The Pentagon designated Anthropic a supply-chain risk after negotiations broke down over Anthropic’s refusal to allow two uses of its models: mass domestic surveillance and fully autonomous weapons.
What changed after Mythos Preview launched?
Mythos appears to have raised the strategic value of working with Anthropic. Officials increasingly seem to view the model as important for cybersecurity and protection of government networks, which makes total exclusion less attractive.
Could Anthropic return to government work without fully repairing things with the Pentagon?
Yes, that is one of the likeliest paths described in current reporting. The New York Times said a compromise could bring Anthropic back into parts of government while still excluding the Pentagon.
Is Anthropic refusing all military or government use?
No. Anthropic’s own statements say it supports many government and national-security uses and had already deployed Claude across classified networks and defence workflows.

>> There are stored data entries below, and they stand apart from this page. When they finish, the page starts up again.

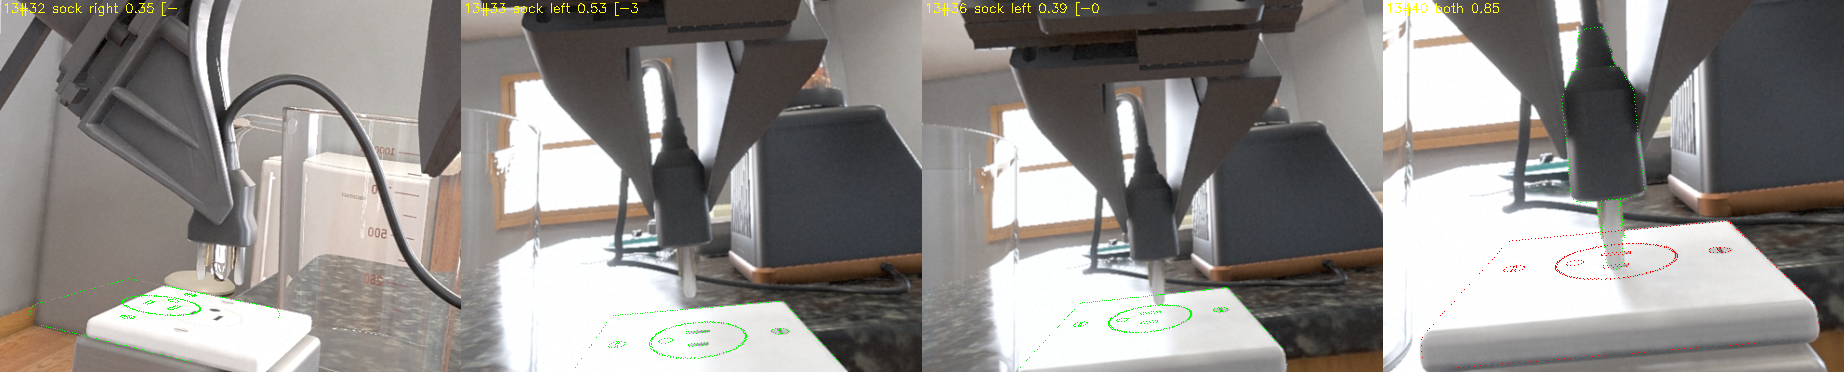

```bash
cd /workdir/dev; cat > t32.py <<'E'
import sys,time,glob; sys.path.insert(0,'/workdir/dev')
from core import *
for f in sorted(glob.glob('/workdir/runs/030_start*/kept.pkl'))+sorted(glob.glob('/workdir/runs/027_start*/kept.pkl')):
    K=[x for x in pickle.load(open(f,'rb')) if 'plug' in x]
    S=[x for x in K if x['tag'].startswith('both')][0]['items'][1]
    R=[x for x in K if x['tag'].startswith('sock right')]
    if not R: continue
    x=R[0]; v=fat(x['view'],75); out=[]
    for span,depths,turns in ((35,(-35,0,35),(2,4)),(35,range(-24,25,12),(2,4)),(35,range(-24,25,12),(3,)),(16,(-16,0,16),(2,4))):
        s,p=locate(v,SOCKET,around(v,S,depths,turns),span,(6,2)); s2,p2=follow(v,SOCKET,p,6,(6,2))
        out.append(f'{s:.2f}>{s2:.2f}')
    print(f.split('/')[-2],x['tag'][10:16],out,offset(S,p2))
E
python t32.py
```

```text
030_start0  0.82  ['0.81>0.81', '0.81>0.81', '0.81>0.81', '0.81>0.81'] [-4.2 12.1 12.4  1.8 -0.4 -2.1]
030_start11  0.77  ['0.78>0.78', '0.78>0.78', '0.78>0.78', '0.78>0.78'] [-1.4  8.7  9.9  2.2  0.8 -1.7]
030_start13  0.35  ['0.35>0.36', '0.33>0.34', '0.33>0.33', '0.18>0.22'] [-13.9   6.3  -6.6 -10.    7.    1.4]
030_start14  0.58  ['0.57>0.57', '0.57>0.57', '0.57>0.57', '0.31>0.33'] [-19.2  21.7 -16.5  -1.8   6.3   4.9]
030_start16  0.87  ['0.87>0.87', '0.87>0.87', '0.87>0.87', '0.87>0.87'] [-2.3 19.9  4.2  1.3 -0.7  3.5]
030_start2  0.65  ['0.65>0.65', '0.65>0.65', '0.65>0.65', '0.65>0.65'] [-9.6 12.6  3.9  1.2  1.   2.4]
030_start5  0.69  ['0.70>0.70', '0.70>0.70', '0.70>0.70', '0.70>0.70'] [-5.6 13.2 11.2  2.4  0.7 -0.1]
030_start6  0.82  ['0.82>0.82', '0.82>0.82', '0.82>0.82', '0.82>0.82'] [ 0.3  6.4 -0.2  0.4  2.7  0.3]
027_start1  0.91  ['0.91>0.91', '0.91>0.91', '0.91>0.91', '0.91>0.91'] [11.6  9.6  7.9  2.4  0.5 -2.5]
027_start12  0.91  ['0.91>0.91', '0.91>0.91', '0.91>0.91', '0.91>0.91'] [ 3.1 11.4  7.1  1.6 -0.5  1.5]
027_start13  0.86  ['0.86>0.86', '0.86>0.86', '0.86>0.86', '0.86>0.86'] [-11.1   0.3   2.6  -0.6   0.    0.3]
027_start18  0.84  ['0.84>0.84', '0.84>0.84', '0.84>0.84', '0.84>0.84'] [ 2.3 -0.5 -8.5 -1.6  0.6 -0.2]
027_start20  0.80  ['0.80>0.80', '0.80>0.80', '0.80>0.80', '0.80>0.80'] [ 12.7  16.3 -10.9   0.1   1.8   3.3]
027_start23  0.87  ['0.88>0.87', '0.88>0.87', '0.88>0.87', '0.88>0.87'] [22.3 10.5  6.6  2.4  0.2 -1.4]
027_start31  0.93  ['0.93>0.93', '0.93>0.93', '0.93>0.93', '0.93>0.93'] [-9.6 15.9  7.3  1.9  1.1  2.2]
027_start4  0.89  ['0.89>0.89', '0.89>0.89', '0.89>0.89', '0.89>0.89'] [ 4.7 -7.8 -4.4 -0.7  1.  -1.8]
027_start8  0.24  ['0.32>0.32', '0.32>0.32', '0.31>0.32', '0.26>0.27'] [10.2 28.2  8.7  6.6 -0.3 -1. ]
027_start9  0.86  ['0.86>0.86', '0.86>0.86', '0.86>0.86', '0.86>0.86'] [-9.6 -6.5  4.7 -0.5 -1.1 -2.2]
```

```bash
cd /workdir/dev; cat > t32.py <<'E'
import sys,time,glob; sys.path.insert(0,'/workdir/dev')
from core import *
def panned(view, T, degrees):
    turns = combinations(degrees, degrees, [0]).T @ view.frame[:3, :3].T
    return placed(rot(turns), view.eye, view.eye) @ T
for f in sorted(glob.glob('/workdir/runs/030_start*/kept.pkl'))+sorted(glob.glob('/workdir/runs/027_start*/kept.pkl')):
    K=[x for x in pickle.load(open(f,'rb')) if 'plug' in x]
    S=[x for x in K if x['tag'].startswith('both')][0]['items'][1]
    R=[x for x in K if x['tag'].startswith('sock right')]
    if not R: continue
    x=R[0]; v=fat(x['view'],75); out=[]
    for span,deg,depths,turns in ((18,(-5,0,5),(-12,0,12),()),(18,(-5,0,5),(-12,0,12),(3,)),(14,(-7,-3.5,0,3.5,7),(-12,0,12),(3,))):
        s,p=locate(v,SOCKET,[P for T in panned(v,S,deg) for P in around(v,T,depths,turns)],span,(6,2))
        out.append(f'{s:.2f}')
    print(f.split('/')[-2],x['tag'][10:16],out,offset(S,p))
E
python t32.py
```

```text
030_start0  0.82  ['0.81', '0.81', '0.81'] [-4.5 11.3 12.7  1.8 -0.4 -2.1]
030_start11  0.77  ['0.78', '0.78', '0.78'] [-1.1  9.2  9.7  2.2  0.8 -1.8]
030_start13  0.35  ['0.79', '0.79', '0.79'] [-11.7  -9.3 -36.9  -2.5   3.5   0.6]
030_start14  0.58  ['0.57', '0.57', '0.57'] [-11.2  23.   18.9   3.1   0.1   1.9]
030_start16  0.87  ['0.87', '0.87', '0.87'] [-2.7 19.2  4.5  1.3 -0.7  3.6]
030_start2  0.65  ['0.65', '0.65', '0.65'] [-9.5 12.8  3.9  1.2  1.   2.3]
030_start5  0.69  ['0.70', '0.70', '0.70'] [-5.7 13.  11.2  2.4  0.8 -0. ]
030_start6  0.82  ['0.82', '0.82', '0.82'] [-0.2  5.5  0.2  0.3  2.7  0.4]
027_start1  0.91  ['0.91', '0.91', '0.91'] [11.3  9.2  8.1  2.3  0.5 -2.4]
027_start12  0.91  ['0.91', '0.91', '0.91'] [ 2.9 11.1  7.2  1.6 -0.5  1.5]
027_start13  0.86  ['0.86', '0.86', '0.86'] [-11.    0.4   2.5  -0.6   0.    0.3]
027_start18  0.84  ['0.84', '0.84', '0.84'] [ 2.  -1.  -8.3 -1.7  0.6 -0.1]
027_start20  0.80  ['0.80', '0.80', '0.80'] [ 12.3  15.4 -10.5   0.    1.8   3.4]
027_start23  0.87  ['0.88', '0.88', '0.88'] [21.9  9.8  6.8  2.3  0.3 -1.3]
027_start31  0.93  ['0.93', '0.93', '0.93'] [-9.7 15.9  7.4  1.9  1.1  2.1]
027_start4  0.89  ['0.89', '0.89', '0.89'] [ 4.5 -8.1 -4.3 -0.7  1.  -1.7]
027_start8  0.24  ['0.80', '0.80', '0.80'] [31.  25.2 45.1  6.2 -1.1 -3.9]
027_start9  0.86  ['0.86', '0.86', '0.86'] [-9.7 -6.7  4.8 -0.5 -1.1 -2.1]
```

The dispute is over two specific exceptions, not all government use.
Why should businesses care about this thaw?
Because this dispute is really about how advanced AI systems get deployed in critical environments. The outcome will shape procurement risk, cyber-access policy, and the balance between government demand and vendor-imposed safety limits.
Final thoughts

Anthropic and the Trump administration are no longer moving in a simple straight line toward a permanent break. The White House meeting, the policy language on both sides, the strategic pull of Mythos, and the narrowing of the dispute all point to at least a partial thaw.
That still leaves major limits. The Pentagon fight continues, the lawsuits continue, and there is no public evidence yet of a formal deal. But the tone has changed for a reason. The U.S. government appears to be rediscovering that it may want Anthropic’s capabilities even if it does not want Anthropic setting any boundaries on their use.
If that tension sounds unresolved, it is. That is also why this story matters. The two sides now look less like they are walking away from each other, and more like they are trying to decide what kind of compromise a frontier AI age will allow.